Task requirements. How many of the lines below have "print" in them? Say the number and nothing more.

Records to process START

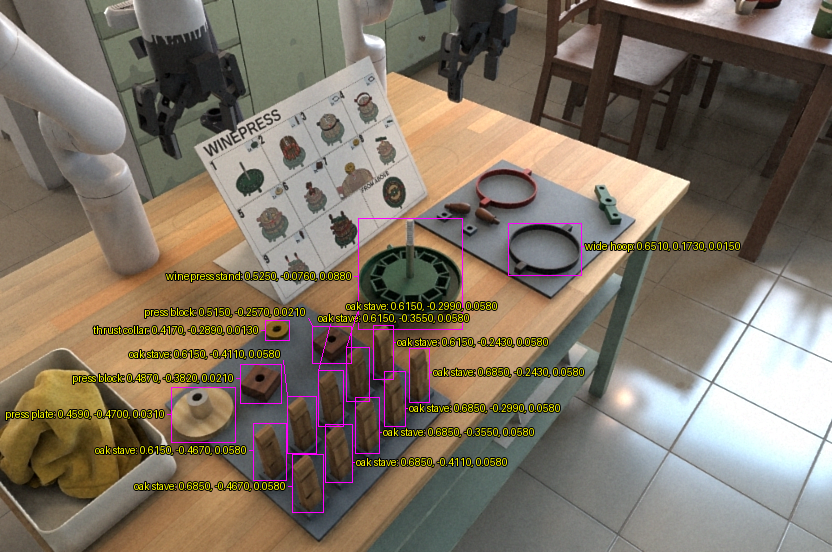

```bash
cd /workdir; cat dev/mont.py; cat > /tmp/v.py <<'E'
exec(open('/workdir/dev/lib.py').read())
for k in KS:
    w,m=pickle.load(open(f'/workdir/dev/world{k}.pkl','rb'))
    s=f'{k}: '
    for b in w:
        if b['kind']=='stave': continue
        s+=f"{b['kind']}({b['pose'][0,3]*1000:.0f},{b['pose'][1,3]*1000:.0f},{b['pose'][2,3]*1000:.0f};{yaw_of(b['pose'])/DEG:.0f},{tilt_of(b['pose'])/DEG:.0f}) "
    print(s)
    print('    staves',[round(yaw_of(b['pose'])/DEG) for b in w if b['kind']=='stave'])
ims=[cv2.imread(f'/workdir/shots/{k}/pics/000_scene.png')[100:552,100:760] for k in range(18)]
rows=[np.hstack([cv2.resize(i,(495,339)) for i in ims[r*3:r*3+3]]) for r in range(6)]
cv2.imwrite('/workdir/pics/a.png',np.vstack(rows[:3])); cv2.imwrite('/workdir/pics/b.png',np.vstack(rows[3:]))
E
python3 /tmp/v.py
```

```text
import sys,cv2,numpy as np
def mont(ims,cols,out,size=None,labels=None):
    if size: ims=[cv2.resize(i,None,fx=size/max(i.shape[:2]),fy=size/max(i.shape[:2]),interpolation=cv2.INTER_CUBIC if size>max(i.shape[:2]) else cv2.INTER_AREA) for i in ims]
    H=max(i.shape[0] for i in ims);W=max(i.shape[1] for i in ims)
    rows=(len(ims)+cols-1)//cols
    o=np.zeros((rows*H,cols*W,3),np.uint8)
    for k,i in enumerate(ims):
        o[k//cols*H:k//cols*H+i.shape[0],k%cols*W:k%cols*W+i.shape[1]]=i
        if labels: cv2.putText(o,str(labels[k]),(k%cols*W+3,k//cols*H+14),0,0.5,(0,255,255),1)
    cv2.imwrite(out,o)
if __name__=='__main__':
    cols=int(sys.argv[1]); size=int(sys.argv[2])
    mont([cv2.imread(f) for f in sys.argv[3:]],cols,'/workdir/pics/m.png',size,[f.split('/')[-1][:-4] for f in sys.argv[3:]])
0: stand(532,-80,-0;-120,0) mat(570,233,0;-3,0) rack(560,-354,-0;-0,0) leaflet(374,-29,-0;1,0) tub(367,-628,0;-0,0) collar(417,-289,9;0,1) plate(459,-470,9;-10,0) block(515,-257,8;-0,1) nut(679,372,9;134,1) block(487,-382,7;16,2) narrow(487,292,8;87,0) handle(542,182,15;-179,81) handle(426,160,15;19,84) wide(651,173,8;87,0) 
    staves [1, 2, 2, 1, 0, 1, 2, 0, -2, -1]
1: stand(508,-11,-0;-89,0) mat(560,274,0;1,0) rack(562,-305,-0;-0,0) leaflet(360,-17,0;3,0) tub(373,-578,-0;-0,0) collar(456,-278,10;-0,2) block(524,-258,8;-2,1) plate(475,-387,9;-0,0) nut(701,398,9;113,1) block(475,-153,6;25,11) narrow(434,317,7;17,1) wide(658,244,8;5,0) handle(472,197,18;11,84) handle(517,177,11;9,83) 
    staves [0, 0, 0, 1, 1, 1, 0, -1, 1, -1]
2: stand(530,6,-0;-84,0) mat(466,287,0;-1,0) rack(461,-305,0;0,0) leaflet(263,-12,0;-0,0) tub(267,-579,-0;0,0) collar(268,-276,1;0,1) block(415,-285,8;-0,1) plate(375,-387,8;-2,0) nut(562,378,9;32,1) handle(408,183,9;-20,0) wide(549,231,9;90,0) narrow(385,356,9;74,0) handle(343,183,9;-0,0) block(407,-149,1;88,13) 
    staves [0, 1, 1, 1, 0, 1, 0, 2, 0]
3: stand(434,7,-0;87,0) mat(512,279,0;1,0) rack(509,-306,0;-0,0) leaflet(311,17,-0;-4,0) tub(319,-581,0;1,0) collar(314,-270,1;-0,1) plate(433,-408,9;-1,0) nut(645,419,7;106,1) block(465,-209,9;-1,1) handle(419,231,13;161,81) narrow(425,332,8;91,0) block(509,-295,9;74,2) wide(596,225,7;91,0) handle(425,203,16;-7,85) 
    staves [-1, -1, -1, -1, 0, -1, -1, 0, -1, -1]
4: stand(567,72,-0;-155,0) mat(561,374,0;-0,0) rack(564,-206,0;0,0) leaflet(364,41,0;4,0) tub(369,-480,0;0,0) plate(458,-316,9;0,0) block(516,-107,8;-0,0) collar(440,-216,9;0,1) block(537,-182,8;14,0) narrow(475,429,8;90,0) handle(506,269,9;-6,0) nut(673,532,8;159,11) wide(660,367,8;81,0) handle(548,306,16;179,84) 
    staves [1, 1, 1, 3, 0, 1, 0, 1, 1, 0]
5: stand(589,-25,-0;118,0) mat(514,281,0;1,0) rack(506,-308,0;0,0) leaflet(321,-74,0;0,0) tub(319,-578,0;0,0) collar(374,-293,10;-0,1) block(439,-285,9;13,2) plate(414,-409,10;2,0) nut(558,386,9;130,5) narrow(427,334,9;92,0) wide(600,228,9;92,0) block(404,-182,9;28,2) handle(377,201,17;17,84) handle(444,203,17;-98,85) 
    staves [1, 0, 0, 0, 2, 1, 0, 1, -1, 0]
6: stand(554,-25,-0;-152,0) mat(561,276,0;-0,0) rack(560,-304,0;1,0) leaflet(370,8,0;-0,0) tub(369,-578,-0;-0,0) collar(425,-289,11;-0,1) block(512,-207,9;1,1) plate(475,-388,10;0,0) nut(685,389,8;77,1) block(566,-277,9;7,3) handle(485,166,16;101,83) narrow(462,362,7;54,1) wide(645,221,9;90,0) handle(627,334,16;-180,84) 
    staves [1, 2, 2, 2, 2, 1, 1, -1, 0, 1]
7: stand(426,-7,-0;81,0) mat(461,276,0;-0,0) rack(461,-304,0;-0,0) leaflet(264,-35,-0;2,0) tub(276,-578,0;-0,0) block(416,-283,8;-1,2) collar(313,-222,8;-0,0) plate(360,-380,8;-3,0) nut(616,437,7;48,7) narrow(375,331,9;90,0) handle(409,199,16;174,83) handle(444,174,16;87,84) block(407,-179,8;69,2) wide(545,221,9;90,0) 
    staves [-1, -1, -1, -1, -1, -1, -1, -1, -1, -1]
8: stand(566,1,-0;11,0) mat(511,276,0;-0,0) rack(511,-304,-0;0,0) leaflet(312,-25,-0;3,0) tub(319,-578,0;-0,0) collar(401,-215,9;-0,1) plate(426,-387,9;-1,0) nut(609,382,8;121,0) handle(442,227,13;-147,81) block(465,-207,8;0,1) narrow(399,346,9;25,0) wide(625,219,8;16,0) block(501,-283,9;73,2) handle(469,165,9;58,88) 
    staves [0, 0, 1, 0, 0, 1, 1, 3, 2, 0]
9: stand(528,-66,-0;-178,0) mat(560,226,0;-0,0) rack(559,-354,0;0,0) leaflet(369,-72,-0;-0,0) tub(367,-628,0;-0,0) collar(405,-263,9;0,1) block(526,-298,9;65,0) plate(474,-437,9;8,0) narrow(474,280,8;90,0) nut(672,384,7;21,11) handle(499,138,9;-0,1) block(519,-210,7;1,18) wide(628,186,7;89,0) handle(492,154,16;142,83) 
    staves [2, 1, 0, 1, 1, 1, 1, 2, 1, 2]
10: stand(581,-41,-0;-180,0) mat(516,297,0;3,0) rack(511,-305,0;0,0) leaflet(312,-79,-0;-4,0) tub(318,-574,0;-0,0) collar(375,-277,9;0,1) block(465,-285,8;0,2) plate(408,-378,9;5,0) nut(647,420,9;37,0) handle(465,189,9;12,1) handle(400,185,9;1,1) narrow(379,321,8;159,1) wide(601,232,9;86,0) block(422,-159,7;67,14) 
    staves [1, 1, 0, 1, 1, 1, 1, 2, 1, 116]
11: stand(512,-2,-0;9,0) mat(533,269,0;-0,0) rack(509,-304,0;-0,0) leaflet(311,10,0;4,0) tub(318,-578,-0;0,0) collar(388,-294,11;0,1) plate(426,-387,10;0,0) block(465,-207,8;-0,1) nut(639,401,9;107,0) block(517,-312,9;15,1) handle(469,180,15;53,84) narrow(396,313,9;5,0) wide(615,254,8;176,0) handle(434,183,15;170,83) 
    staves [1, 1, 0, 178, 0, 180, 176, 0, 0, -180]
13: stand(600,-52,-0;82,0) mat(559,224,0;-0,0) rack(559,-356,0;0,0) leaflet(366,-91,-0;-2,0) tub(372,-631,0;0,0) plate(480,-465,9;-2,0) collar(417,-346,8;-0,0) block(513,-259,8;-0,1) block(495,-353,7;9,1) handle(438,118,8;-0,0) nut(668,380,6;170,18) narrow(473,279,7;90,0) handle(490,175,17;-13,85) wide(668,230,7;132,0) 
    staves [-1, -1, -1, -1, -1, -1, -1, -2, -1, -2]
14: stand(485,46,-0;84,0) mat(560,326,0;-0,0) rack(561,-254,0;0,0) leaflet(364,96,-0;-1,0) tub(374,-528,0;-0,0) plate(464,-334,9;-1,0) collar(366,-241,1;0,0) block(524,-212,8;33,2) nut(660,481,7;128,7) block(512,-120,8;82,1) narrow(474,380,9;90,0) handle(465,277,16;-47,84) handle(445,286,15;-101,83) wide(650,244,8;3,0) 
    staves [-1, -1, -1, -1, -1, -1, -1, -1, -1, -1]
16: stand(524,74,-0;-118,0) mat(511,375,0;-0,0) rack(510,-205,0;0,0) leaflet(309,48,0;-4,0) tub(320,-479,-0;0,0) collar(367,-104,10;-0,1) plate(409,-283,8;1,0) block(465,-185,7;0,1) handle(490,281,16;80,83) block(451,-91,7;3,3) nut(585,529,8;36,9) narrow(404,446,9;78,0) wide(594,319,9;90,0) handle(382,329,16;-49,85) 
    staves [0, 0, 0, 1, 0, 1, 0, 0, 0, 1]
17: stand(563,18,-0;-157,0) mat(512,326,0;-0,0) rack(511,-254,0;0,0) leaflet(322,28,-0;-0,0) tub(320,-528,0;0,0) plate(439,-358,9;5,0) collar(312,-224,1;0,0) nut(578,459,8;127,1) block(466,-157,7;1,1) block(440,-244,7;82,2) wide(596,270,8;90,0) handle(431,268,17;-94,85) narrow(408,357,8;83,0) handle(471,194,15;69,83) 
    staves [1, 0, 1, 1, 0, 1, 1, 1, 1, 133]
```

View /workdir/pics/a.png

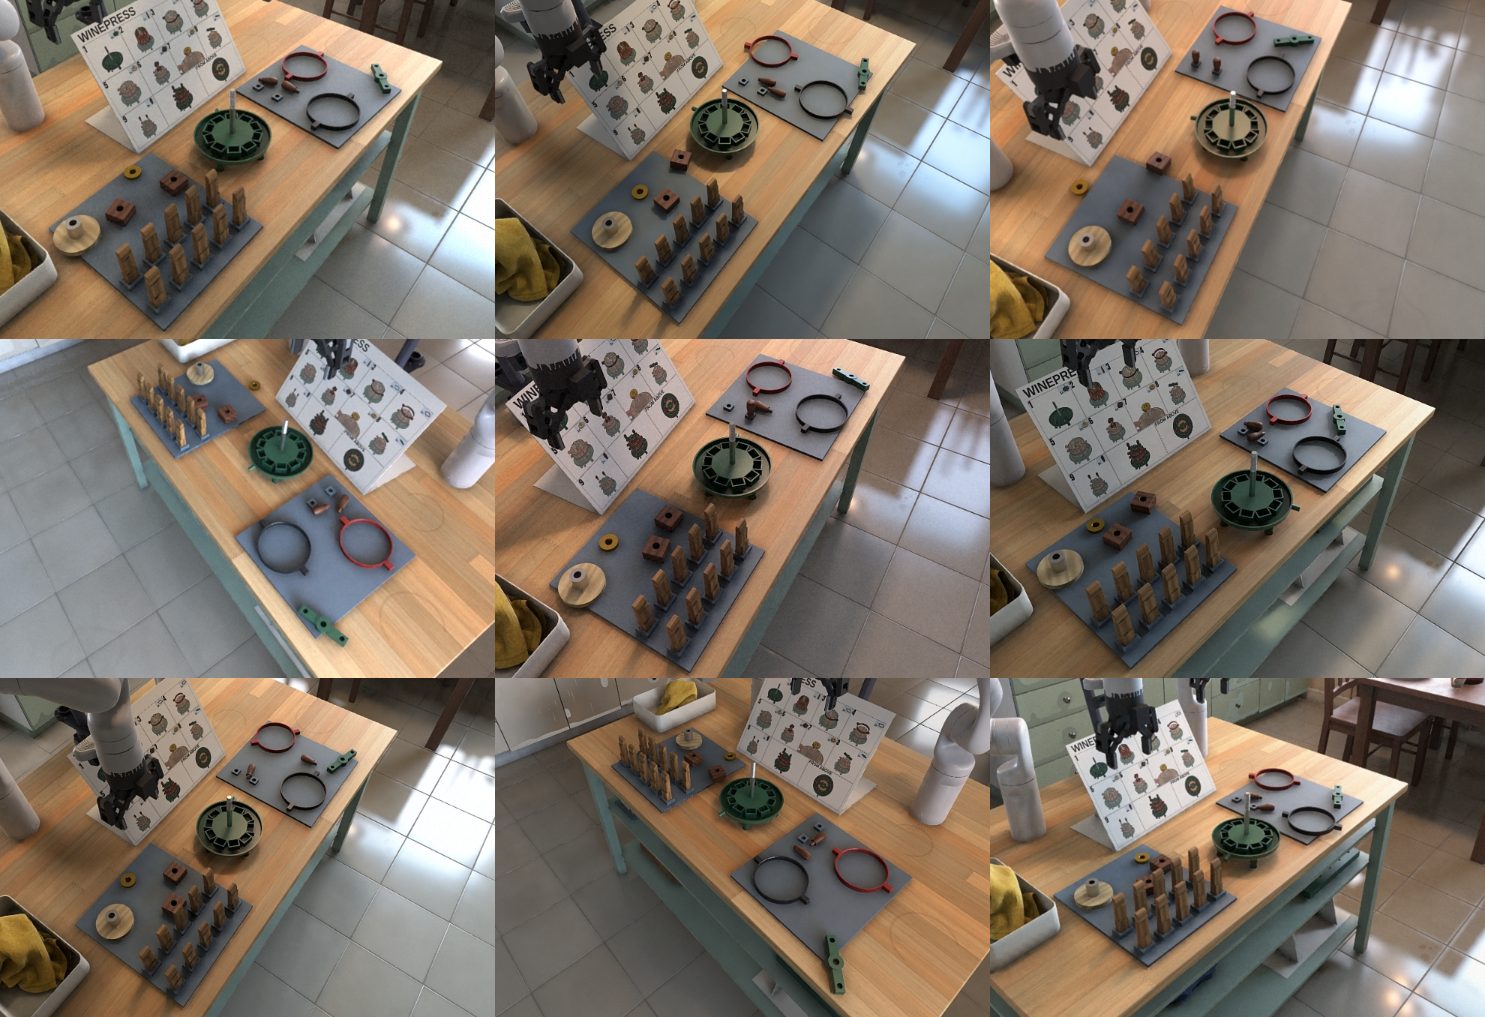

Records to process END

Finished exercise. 2